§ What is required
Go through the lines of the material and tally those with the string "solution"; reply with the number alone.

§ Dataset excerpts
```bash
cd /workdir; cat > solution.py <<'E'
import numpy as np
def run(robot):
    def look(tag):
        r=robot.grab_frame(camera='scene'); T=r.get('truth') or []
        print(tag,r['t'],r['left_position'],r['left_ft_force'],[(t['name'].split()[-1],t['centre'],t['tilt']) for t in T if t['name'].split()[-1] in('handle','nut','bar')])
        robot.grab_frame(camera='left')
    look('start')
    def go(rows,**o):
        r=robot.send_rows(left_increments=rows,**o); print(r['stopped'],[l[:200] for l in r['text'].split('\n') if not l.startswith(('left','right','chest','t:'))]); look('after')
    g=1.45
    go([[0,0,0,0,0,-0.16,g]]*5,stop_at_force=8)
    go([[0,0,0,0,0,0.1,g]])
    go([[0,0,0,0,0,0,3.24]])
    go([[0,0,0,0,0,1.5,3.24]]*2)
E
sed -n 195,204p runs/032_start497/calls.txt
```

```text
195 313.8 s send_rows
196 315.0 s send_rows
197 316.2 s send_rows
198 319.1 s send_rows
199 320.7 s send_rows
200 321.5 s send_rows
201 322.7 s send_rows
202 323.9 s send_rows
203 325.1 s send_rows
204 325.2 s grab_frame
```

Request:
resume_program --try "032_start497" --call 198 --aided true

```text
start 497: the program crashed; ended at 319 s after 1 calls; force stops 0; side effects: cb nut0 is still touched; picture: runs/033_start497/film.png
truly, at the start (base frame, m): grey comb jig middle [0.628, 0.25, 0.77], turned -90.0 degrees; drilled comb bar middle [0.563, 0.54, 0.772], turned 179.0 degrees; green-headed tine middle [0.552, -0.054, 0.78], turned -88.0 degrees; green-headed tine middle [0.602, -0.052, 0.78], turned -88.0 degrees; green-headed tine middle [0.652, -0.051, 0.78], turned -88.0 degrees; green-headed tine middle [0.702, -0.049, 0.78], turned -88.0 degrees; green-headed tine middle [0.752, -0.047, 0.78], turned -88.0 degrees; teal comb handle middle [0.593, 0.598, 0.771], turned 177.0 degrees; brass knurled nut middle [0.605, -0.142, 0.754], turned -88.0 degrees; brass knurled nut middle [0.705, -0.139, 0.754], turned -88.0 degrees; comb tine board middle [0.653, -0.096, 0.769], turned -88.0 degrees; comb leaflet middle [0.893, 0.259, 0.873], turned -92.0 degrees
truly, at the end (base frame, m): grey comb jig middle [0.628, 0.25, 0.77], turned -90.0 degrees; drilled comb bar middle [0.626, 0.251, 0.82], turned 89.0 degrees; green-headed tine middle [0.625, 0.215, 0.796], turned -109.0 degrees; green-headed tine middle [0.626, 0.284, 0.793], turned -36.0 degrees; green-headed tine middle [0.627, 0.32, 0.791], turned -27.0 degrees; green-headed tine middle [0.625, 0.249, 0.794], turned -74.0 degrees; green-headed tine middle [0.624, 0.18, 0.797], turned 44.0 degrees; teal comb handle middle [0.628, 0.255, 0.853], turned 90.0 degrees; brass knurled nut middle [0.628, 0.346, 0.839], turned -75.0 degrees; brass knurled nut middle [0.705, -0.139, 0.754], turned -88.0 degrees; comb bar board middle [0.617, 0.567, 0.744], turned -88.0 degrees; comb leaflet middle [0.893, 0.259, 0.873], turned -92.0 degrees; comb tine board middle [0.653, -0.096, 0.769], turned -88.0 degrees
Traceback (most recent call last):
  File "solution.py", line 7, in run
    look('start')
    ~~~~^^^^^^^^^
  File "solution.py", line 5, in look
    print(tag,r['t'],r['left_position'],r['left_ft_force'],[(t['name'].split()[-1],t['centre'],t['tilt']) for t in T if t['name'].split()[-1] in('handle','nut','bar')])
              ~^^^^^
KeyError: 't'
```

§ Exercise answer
3